Each of these shifts does not merely add to the existing workload. It restructures it. The IT team that was expertly managing on-premise Perforce servers in 2018 may now need to architect hybrid cloud-edge solutions for globally distributed teams. The mobile studio IT team that once maintained a handful of Mac Minis for iOS builds may now be managing a fleet of Apple Silicon build agents, Android signing infrastructure across multiple keystores, and automated submission pipelines to both app stores simultaneously.

This is not incremental change. It is periodic reinvention.

The Knowledge Gap: Helpdesk Fundamentals Are Not Enough

There is nothing wrong with strong helpdesk skills. Provisioning accounts, imaging machines, managing device inventories, and handling break-fix tickets are all necessary functions. They are the foundation. But in a game studio, they are only the foundation.

The challenge is that many studios, particularly smaller or mid-sized ones, hire IT staff with generalist backgrounds and expect them to operate in an environment that demands specialist knowledge. This is especially common in mobile studios, where the early-stage team is small enough that IT responsibilities are shared informally or handled by a single person wearing multiple hats. The result is a persistent knowledge gap that only becomes visible when it is already causing damage.
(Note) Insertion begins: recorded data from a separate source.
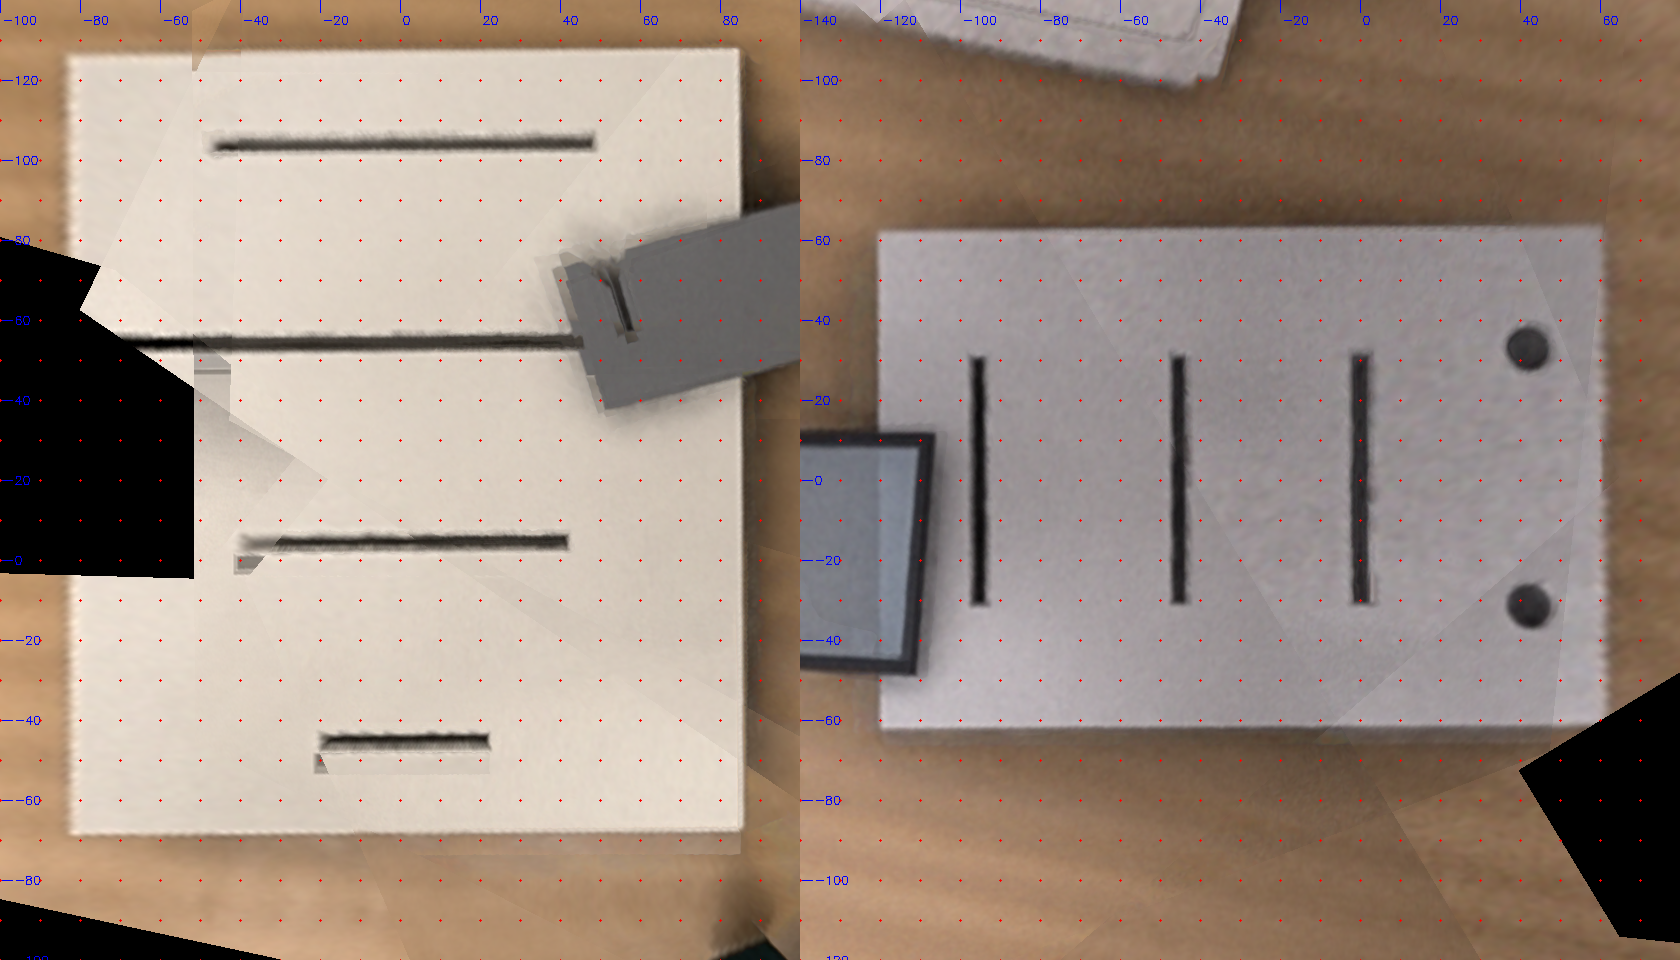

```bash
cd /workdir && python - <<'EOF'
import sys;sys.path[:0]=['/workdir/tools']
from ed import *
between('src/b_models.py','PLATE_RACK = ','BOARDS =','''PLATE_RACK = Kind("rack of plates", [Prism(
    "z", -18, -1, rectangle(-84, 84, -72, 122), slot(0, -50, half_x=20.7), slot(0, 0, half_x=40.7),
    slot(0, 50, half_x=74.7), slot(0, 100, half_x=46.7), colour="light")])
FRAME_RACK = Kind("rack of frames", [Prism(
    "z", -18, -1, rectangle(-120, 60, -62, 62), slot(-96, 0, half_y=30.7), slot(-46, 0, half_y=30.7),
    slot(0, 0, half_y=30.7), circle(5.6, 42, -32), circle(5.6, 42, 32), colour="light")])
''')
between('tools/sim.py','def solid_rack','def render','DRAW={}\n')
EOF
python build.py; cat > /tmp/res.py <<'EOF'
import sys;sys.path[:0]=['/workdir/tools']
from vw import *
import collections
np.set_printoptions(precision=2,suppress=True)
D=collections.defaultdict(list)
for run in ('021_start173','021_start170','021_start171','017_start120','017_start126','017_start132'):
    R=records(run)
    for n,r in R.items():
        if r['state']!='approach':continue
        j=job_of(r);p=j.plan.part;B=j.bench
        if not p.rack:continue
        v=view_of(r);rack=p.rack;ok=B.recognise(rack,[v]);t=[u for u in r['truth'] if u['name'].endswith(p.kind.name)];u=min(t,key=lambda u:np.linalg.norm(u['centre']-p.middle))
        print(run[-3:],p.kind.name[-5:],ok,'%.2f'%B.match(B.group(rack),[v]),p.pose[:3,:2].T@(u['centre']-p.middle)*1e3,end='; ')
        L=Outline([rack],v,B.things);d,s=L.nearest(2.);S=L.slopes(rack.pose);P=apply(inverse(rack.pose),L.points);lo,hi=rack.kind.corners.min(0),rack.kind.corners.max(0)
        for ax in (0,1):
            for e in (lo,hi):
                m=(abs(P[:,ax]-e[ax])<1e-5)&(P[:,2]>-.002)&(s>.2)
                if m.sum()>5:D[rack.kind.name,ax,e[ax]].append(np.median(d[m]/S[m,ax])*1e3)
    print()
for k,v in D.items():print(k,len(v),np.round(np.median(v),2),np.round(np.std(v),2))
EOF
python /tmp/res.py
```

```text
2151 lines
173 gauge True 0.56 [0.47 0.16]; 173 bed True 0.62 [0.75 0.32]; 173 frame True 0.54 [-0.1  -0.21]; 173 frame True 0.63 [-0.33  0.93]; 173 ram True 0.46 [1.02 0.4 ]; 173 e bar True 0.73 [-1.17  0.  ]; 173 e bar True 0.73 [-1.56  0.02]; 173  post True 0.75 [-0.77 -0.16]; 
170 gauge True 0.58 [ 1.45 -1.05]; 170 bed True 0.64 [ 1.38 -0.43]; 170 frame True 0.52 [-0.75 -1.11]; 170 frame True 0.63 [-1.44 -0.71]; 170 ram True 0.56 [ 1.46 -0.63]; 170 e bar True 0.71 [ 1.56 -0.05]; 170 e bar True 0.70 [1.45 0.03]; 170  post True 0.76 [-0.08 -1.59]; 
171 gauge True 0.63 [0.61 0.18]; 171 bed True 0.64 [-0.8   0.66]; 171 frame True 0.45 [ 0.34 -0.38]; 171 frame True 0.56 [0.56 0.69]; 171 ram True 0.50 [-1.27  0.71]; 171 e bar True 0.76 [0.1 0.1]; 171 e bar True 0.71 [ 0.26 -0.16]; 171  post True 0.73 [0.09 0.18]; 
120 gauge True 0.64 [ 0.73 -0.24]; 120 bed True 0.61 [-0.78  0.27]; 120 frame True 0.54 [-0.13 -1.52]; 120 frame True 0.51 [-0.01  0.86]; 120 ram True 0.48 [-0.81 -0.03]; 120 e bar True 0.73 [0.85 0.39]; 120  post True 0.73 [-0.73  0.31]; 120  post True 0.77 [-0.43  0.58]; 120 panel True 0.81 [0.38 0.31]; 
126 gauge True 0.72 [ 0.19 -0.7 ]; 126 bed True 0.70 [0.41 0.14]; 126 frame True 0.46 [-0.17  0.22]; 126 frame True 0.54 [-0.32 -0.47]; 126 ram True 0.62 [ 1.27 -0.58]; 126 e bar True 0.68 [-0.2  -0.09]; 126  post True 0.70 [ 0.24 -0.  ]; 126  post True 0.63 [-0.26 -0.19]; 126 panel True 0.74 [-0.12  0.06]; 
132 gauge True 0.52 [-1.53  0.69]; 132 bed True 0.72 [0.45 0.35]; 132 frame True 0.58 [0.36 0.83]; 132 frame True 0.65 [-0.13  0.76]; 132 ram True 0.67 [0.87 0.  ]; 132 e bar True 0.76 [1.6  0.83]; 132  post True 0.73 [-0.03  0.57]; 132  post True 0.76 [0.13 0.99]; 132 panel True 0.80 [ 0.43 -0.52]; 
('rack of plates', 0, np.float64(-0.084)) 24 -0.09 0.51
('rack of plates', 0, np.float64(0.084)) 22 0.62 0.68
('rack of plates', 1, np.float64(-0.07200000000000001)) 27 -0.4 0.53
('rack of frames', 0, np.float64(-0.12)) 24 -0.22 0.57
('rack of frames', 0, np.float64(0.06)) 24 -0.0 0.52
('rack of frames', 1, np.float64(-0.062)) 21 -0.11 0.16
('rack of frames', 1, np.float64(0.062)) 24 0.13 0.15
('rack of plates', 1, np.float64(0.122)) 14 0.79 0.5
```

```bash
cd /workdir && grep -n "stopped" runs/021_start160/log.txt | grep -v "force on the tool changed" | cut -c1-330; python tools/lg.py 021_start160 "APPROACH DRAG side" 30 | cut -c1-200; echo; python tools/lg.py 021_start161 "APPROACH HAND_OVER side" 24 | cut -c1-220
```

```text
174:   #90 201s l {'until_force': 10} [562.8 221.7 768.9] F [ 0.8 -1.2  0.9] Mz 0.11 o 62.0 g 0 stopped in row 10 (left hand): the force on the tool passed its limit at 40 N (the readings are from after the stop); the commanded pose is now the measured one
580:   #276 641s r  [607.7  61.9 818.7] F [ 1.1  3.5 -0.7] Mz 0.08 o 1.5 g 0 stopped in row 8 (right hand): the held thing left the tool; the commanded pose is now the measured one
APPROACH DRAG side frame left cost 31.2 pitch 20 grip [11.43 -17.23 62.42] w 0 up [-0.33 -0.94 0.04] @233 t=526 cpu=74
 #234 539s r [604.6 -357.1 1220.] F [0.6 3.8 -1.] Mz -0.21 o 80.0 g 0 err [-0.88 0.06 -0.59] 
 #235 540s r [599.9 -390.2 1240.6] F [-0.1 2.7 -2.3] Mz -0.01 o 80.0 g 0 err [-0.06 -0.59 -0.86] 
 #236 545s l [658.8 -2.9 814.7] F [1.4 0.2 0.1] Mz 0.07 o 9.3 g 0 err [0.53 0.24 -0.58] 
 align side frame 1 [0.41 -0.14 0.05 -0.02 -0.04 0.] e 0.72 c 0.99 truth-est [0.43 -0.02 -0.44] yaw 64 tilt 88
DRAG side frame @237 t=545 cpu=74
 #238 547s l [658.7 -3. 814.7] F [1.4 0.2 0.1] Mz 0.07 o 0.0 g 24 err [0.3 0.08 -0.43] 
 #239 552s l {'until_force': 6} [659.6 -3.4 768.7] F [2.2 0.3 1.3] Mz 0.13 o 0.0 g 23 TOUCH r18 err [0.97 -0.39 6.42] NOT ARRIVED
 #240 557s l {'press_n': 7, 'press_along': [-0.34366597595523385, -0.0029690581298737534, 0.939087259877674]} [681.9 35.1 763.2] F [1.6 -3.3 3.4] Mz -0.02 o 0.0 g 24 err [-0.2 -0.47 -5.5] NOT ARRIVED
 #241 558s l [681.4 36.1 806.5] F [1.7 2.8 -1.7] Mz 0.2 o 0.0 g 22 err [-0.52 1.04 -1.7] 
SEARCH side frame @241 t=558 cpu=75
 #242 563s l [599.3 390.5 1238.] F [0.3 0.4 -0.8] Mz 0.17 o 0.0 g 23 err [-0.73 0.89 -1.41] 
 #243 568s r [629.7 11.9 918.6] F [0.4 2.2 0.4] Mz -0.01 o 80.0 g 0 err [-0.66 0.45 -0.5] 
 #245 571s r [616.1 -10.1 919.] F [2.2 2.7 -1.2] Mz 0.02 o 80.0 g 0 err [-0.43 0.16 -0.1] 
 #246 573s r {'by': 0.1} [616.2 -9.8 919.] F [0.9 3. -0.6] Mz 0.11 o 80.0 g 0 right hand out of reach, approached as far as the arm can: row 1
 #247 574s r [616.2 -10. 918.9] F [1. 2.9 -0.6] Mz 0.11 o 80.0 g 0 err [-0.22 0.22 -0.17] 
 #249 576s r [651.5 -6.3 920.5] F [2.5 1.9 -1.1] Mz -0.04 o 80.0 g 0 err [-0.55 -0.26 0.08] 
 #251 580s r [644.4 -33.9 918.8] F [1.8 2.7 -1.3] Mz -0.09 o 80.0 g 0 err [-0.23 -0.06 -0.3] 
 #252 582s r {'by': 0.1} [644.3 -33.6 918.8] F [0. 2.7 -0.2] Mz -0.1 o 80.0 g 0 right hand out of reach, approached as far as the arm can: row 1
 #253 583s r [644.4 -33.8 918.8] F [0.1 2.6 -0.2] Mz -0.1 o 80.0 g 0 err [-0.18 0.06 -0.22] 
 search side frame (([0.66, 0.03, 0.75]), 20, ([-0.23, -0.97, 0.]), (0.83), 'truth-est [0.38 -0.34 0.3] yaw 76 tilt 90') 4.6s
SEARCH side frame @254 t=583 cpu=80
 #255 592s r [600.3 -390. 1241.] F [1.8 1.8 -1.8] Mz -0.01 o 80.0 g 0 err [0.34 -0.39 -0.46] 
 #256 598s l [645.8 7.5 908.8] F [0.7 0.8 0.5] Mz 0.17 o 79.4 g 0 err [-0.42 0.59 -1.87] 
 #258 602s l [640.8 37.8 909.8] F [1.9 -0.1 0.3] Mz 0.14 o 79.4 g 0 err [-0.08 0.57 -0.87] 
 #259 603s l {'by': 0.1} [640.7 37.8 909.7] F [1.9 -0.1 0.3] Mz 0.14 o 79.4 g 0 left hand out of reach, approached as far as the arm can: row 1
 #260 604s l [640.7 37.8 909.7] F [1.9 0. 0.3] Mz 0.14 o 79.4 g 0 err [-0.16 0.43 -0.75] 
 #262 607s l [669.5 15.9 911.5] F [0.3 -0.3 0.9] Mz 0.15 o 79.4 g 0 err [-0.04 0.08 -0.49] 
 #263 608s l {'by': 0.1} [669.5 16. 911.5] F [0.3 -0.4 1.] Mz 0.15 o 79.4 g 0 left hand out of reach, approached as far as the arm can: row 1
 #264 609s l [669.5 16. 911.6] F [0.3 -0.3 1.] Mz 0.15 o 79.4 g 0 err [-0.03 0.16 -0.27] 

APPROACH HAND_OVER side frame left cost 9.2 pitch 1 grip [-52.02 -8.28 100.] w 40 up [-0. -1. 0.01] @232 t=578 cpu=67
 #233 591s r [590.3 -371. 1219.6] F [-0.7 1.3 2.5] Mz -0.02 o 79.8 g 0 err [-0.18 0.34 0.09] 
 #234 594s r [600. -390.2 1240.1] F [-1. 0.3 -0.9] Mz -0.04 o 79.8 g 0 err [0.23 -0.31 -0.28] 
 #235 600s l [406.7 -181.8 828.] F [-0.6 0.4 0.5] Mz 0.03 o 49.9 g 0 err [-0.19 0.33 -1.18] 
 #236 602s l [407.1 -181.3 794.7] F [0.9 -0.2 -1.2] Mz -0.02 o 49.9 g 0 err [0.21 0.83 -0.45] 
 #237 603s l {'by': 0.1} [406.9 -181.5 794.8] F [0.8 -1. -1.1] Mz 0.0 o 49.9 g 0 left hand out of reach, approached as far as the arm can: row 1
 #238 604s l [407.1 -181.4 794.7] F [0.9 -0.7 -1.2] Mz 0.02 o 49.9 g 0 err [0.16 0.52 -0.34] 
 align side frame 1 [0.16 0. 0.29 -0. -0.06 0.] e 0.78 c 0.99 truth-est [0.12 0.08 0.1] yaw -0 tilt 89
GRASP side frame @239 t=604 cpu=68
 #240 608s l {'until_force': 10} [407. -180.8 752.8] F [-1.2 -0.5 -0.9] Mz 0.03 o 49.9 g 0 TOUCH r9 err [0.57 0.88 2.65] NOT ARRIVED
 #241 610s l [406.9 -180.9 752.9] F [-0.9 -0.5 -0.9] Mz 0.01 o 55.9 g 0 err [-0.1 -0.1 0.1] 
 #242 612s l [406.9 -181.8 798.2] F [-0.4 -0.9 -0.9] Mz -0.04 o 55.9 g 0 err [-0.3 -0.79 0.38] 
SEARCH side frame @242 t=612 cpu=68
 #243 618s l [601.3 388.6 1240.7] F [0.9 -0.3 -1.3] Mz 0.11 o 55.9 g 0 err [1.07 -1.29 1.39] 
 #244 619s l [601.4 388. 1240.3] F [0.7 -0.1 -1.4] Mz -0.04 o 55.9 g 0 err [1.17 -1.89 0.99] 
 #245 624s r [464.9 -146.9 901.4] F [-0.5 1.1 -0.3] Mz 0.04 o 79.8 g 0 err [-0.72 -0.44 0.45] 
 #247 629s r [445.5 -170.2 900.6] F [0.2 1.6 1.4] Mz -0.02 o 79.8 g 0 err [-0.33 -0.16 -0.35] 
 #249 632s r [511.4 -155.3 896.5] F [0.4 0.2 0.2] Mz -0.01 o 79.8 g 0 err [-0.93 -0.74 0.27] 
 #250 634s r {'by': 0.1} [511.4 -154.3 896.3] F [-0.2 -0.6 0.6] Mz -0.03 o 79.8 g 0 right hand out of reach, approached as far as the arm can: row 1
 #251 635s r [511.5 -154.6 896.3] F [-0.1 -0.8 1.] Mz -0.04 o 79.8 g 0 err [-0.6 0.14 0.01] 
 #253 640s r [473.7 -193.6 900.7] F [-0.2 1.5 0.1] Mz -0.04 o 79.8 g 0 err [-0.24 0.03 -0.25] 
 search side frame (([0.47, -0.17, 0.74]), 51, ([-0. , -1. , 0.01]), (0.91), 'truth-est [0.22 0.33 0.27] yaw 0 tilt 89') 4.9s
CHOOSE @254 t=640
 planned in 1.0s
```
An IT administrator in a game studio needs to understand, at minimum:

  1. Version control at scale. Perforce is the industry standard for large binary assets in console and PC development. Mobile studios often start with Git or Git LFS, which works adequately for a single small project but begins to strain under the weight of multiple concurrent titles with large asset repositories. Understanding when and how to migrate, or how to manage branching strategies across several live projects sharing common frameworks, is critical knowledge that a generalist background does not provide.
  2. Build infrastructure. Whether it is Jenkins, TeamCity, Unreal's BuildGraph, Fastlane for mobile, or a custom system, IT must understand how builds are compiled, distributed, and validated. In mobile studios, build infrastructure carries additional complexity: iOS builds require macOS hardware, Android builds require managing SDK versions and NDK configurations, and both platforms demand code signing workflows that are fragile and poorly documented. A build engineer and an IT administrator in this industry share a significant overlap in responsibilities.
  3. Workstation specifications and GPU workflows. Artists, programmers, and technical artists have workstation requirements that are fundamentally different from a standard corporate environment. Mobile studios may underestimate this, assuming that because the target device is a phone, the development hardware can be modest. This is a misconception. Authoring content for mobile still demands capable workstations, and the testing matrix of physical devices that IT must procure, manage, charge, update, and distribute across QA teams is a logistical challenge unto itself.
  4. Network architecture for high-throughput environments. The volume of data moving through a studio's network including asset syncs, build distribution, render output, and telemetry streams, dwarfs typical enterprise traffic. Network design must account for this or production suffers.
  5. Platform-specific compliance and security. Console development requires adherence to strict NDAs and security requirements from platform holders like Sony, Microsoft, and Nintendo. Mobile development carries its own compliance burden: App Store review guidelines that change without warning, Google Play policy updates that can pull a live game from the store, privacy regulations that affect SDK integration, and the constant management of provisioning profiles, certificates, and entitlements that silently expire and break builds at the worst possible moment. IT must understand these requirements at a level that goes well beyond standard corporate policy.
  6. Confidentiality, as we see it. Beyond platform holders, studios also manage NDA and confidentiality obligations with middleware providers, outsourcing partners, and service vendors. An IT team must understand which tools and environments are subject to these agreements, and ensure that access provisioning, data handling, and network segmentation reflect those contractual boundaries. A vendor NDA breach caused by misconfigured access is not a hypothetical. It is a career-ending event for the people responsible.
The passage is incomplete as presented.